Seja como for, os cientistas sociais têm uma questão pendente: ainda não deram um nome a este período de instabilidade, durante o qual o Peru teve um presidente (Manuel Merino) que durou apenas cinco dias, em novembro de 2020. E alguns outros que nem sequer completaram um ano. Também não há unanimidade sobre como denominar o novo ocupante do Palácio Presidencial. O Peru tornou-se um país de presidentes interinos ou presidentes de transição. Transições interrompidas, como no caso de José Jerí, que não conseguiu completar os nove meses que lhe restavam quando foi nomeado para substituir Dina Boluarte, que, tal como ele, foi destituída do cargo pelo Congresso em outubro passado.

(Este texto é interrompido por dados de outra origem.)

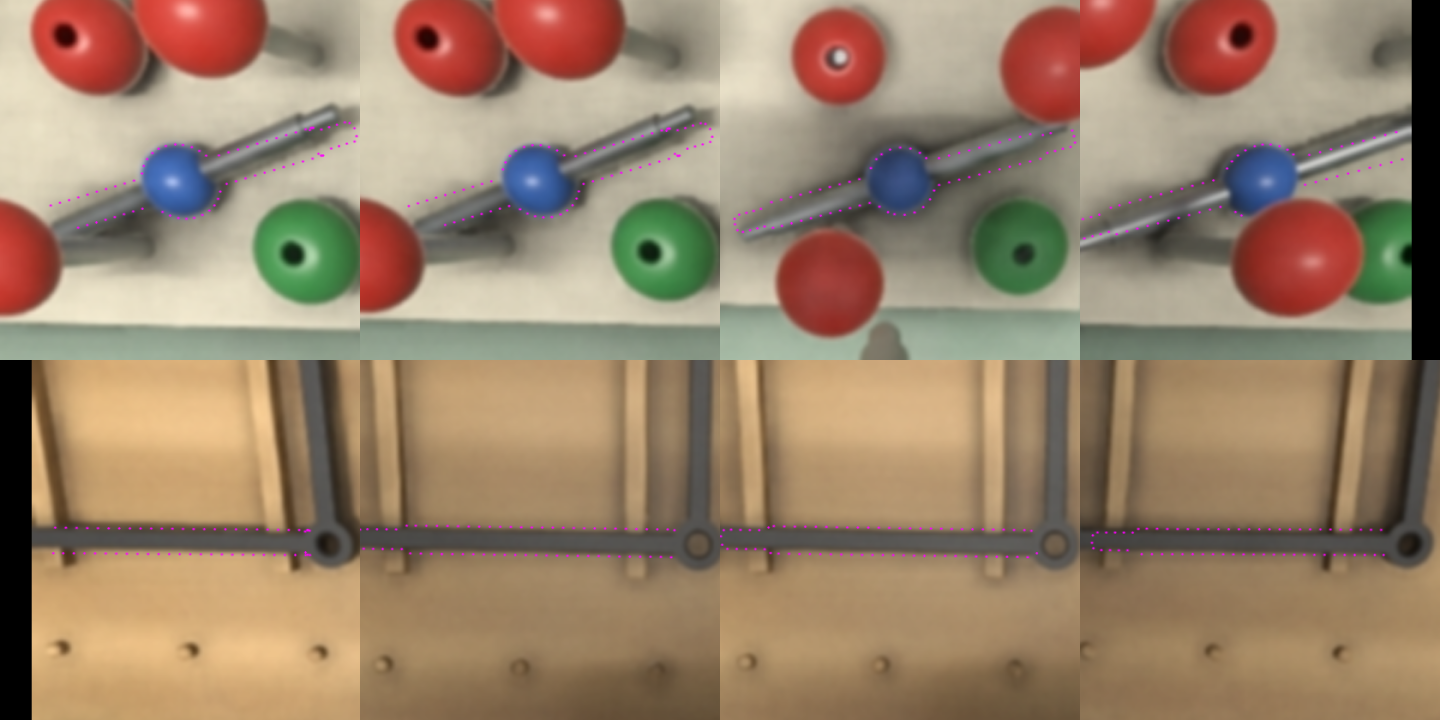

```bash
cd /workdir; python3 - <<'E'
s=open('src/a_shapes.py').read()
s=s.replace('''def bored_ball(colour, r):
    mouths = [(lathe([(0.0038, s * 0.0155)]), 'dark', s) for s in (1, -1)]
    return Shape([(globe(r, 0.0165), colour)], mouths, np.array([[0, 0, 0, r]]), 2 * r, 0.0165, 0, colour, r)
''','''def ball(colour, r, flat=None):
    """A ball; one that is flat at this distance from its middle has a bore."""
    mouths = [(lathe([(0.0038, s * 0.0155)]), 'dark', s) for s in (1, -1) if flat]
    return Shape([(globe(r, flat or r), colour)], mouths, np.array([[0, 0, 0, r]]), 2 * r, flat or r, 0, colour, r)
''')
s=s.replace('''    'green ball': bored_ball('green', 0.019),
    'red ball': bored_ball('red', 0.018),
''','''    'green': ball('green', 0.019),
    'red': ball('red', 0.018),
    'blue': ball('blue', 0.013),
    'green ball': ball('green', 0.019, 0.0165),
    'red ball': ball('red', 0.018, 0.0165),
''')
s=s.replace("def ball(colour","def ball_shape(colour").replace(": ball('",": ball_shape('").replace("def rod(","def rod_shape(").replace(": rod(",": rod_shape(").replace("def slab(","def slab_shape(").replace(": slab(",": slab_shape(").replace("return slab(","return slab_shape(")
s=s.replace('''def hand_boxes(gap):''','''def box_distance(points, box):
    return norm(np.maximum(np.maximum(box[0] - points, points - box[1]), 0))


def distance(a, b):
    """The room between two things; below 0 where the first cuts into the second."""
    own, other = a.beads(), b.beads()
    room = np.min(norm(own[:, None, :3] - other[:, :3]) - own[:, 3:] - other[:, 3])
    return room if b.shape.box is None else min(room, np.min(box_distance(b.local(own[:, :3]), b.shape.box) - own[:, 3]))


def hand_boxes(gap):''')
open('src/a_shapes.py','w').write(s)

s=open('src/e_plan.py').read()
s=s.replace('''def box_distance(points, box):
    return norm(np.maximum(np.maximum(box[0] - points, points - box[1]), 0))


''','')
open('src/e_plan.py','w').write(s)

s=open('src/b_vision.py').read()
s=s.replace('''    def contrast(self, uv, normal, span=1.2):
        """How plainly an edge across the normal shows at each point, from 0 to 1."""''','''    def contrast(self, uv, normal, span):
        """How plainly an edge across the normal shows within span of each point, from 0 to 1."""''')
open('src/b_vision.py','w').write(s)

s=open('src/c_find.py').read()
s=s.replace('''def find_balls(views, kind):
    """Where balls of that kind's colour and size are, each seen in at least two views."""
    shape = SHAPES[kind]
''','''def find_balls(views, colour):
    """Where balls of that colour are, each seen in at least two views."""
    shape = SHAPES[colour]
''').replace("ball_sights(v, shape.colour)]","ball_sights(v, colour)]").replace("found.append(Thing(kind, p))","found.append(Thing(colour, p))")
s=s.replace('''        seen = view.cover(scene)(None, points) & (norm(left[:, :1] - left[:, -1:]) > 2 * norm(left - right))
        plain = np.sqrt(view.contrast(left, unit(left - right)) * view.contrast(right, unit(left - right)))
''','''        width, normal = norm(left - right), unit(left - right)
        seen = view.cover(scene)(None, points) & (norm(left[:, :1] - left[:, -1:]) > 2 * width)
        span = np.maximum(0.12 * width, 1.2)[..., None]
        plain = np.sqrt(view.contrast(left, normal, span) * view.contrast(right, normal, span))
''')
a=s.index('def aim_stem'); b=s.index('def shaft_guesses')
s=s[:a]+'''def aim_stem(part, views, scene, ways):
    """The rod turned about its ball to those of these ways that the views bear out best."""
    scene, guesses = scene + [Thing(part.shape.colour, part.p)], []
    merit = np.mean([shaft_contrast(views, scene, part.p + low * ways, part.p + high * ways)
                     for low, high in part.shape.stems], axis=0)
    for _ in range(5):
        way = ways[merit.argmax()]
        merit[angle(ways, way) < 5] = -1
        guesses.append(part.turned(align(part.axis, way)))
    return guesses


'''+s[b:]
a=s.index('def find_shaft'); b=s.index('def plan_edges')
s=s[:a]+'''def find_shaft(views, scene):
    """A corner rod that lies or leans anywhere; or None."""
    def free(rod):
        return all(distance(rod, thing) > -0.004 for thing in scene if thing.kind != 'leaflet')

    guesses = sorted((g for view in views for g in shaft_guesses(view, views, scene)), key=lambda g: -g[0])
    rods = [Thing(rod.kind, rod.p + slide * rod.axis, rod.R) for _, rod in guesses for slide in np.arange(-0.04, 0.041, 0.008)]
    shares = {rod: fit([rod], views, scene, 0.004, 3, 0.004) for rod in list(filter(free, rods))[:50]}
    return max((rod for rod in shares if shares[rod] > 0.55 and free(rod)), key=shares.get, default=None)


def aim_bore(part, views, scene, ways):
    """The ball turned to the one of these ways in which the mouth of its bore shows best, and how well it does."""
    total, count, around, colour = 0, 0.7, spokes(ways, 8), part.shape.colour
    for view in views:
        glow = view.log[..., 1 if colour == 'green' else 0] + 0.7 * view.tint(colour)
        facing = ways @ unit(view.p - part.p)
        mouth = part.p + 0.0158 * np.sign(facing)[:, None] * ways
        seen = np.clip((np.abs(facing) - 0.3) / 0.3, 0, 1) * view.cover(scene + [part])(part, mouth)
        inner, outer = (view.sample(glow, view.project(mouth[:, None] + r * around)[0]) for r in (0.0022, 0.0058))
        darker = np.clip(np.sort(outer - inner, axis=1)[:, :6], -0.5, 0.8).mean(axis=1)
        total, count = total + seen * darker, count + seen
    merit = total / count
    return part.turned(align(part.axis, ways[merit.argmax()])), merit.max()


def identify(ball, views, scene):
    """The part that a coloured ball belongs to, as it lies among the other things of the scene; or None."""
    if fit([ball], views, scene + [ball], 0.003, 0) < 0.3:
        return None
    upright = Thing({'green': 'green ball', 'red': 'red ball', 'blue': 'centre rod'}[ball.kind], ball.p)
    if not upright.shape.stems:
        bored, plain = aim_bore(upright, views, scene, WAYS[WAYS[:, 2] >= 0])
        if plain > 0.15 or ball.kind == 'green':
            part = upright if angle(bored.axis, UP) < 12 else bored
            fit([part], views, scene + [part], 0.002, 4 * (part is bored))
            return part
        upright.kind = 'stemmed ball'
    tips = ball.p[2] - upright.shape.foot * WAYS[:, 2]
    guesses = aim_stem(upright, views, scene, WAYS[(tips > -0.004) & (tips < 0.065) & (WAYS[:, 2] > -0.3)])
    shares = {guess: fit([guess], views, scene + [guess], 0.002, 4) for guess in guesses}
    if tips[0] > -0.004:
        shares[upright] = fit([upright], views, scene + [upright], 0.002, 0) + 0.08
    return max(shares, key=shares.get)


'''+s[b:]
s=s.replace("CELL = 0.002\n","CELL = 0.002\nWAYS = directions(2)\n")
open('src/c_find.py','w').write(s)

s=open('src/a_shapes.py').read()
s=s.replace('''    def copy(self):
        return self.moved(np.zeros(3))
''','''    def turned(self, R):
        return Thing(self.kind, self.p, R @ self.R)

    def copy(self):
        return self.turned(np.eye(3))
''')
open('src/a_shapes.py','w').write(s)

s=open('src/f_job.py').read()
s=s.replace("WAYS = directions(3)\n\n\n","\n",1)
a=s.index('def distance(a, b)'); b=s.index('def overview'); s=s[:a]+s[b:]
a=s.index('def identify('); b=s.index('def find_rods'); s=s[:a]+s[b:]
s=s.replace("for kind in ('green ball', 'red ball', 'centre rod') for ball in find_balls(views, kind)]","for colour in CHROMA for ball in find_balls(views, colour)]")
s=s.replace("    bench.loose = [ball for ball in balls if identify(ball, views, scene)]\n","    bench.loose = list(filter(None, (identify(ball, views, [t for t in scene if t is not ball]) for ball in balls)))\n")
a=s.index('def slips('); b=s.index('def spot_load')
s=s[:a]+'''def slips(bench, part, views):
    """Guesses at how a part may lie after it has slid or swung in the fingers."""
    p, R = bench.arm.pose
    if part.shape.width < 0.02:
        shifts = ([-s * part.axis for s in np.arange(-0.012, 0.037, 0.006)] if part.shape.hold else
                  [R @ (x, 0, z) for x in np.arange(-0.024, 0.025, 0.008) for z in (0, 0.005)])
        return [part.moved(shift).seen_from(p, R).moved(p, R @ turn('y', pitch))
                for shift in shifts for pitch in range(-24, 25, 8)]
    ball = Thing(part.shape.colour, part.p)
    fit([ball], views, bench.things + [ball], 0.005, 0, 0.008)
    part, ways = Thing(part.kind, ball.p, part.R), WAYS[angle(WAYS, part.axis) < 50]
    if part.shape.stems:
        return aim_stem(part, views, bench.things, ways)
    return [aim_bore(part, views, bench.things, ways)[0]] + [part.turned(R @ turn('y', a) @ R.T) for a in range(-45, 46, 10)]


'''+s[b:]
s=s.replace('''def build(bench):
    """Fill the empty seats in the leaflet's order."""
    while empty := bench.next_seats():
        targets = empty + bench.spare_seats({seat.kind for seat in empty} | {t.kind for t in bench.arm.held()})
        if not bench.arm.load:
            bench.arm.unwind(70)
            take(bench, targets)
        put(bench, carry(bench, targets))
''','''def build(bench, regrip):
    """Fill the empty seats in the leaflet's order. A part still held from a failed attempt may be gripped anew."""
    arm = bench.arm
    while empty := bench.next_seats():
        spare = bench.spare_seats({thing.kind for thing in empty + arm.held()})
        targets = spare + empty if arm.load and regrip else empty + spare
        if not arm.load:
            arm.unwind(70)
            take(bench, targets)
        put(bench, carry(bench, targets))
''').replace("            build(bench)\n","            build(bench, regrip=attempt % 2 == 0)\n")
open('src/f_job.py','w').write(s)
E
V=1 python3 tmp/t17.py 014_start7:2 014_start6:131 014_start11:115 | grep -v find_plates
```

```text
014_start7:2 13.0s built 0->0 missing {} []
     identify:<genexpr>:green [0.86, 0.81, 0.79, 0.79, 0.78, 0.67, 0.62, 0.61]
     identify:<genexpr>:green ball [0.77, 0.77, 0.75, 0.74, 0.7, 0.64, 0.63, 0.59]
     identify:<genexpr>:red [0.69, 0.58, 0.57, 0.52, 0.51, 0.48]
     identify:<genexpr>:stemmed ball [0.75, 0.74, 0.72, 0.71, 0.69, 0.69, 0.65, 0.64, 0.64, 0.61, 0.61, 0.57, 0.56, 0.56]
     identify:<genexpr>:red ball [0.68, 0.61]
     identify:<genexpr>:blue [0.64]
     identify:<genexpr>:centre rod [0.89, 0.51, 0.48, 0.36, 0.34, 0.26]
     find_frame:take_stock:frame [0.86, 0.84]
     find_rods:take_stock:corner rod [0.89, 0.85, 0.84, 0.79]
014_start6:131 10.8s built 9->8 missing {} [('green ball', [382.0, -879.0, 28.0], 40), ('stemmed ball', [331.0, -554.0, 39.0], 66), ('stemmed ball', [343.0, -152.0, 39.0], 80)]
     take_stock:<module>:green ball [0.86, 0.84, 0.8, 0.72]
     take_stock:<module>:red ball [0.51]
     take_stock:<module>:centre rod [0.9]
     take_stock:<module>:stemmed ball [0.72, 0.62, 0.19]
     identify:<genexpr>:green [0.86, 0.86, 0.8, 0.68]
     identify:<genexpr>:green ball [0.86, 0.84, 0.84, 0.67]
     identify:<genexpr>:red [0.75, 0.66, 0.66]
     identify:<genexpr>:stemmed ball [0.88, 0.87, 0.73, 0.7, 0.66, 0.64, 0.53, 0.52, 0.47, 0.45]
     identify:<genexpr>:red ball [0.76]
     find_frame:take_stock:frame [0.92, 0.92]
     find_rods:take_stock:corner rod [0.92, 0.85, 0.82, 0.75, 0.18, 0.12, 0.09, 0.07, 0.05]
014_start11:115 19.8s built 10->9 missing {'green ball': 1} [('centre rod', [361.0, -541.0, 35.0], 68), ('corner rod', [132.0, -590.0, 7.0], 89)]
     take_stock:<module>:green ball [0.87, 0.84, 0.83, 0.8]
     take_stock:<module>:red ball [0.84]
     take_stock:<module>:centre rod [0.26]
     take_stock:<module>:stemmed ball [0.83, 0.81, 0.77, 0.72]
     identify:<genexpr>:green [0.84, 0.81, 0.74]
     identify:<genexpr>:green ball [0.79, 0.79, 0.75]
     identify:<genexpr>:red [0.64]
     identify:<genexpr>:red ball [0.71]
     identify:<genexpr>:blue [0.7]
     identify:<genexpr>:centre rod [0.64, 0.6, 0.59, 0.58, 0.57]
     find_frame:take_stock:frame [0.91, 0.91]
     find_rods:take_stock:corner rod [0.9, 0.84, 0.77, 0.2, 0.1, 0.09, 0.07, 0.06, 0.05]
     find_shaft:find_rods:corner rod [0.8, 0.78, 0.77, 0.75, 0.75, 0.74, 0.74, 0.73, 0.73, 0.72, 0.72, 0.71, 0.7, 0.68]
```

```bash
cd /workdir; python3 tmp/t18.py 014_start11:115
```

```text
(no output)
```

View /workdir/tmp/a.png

Alguns esperavam que Jerí comparecesse à sessão plenária de quarta-feira. Após a aprovação de sua moção de censura e sua expulsão do Palácio Presidencial, o ex-presidente recuperou seu assento, já que não perdeu seu status de deputado. Sua reintegração permitiu que ele participasse com voz e voto na sessão para eleger seu sucessor. Mas seu primeiro-ministro até sua queda, Ernesto Álvarez, pôs fim a quaisquer dúvidas sobre a presença, os pronunciamentos ou a despedida de Jerí: "Na política, como no amor e na guerra, não se deve fazer papel de bobo". Em seguida, deu ao ex-presidente um último conselho: "Nunca mais na sua vida use um capuz", disse, aludindo à roupa que Jerí usava nos encontros clandestinos com empresários chineses que lhe custaram o cargo.
Formalmente, o país ficou sem liderança, sem um presidente no comando, por 24 horas. Embora os ministros de Jerí permanecessem em seus cargos, suas funções se limitavam a tarefas administrativas. Isso criou um perigoso vácuo de poder caso surgisse uma grande emergência.

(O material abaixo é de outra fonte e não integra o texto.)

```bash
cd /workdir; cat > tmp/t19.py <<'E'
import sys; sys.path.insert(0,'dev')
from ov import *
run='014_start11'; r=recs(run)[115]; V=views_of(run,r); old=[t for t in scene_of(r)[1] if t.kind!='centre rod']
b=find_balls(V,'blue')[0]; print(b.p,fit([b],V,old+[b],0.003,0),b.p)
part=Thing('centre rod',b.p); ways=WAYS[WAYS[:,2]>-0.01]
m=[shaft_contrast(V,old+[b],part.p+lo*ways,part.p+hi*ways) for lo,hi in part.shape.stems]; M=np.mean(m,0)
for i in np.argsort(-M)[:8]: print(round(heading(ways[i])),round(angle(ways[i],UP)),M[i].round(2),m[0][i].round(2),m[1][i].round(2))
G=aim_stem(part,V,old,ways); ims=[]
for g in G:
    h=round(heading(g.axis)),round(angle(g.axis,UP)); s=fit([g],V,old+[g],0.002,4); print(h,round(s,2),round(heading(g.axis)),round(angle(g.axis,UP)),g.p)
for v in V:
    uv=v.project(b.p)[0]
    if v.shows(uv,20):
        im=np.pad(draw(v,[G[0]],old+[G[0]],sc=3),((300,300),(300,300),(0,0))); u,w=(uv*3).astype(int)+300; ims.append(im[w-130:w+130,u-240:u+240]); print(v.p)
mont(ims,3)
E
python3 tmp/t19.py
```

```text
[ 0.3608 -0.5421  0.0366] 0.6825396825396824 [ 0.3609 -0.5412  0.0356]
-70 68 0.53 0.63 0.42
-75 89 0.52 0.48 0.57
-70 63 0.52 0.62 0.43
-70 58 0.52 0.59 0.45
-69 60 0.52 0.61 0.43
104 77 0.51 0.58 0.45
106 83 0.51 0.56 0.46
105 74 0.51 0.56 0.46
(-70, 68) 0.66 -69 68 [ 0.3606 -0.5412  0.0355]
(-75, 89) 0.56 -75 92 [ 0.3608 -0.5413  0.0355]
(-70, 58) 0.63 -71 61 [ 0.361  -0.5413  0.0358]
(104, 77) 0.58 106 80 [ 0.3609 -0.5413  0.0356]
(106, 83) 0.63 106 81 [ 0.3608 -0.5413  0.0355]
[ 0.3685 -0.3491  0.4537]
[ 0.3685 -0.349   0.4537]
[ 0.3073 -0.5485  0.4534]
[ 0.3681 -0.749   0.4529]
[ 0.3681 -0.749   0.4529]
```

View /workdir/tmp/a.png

Quatro nomes foram analisados ​​pelo público desde a tarde de terça-feira até os últimos raios de sol de quarta-feira: María del Carmen Alva (Ação Popular), Héctor Acuña (Honra e Democracia), Edgar Reymundo (Bloco Democrático) e José María Balcázar (Peru Livre). O substituto de Jerí seria escolhido entre um representante da direita, um pragmático e dois candidatos da esquerda.

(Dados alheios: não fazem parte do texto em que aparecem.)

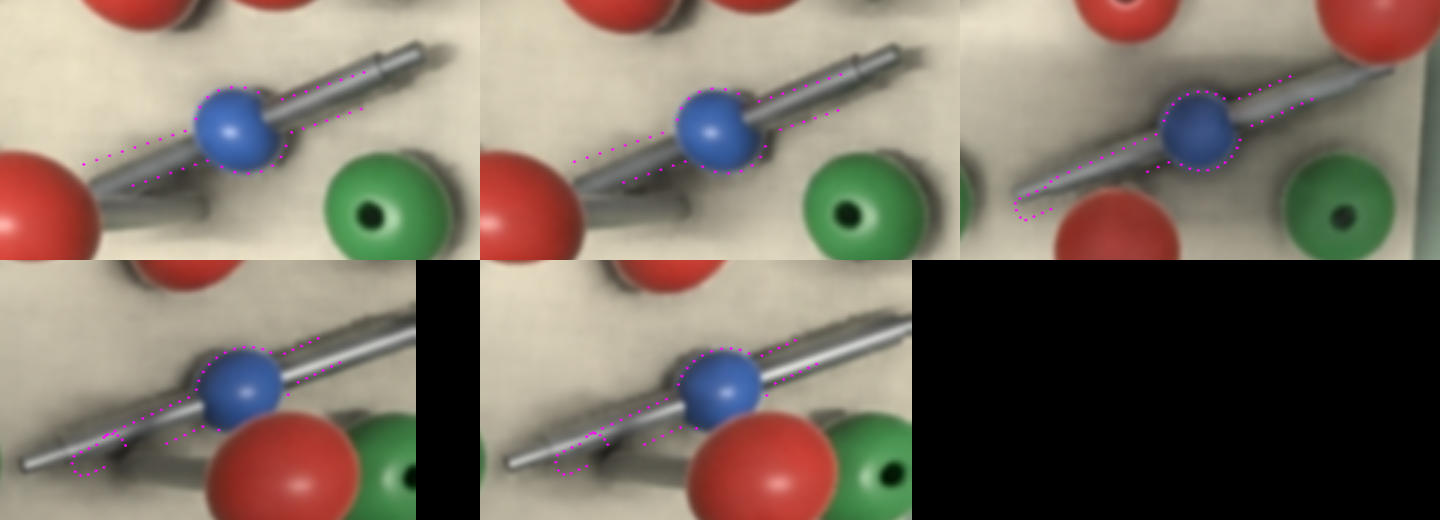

Aparentemente, os grupos políticos com maior influência no Congresso iriam determinar a eleição. María del Carmen Alva, ex-presidente da Câmara dos Deputados, parecia ser a favorita desde o início. Ela era candidata não só da Renovação Popular, partido do ex-prefeito de Lima Rafael López Aliaga, que aparece nas últimas pesquisas como o principal candidato à presidência em 12 de abril, mas também da Força Popular, partido liderado por Keiko Fujimori. Acreditava-se que os fujimoristas escolheriam Héctor Acuña como forma de vingança contra seu irmão César Acuña, presidente da Aliança para o Progresso, que os havia abandonado em apoio a Jerí. Mas não foi o que aconteceu.
Poucos minutos antes do início da sessão plenária, a Fuerza Popular divulgou um comunicado apoiando a candidatura de Alva. “Acreditamos que o país não pode mais tolerar improvisações ou cálculos políticos. Aprendemos a lição. Hoje, a prioridade deve ser o futuro e a tranquilidade dos nossos cidadãos. Portanto, apoiaremos María del Carmen Alva, na esperança de que seu governo preserve a estabilidade e a segurança nacional.”
Contudo, quando tudo parecia decidido, numa reviravolta inesperada, o advogado veterano José Balcázar, do Perú Libre, disparou na frente com um grande número de votos e ficou a um passo da vitória. Tudo indica que o apoio popular dos fujimoristas acabou por não se concretizar. No primeiro turno, Alva recebeu 43 votos e Balcázar 46. Como nenhuma lista obteve maioria simples (59 dos 117 votos), realizou-se um segundo turno, no qual o veterano venceu por 60 votos contra 46.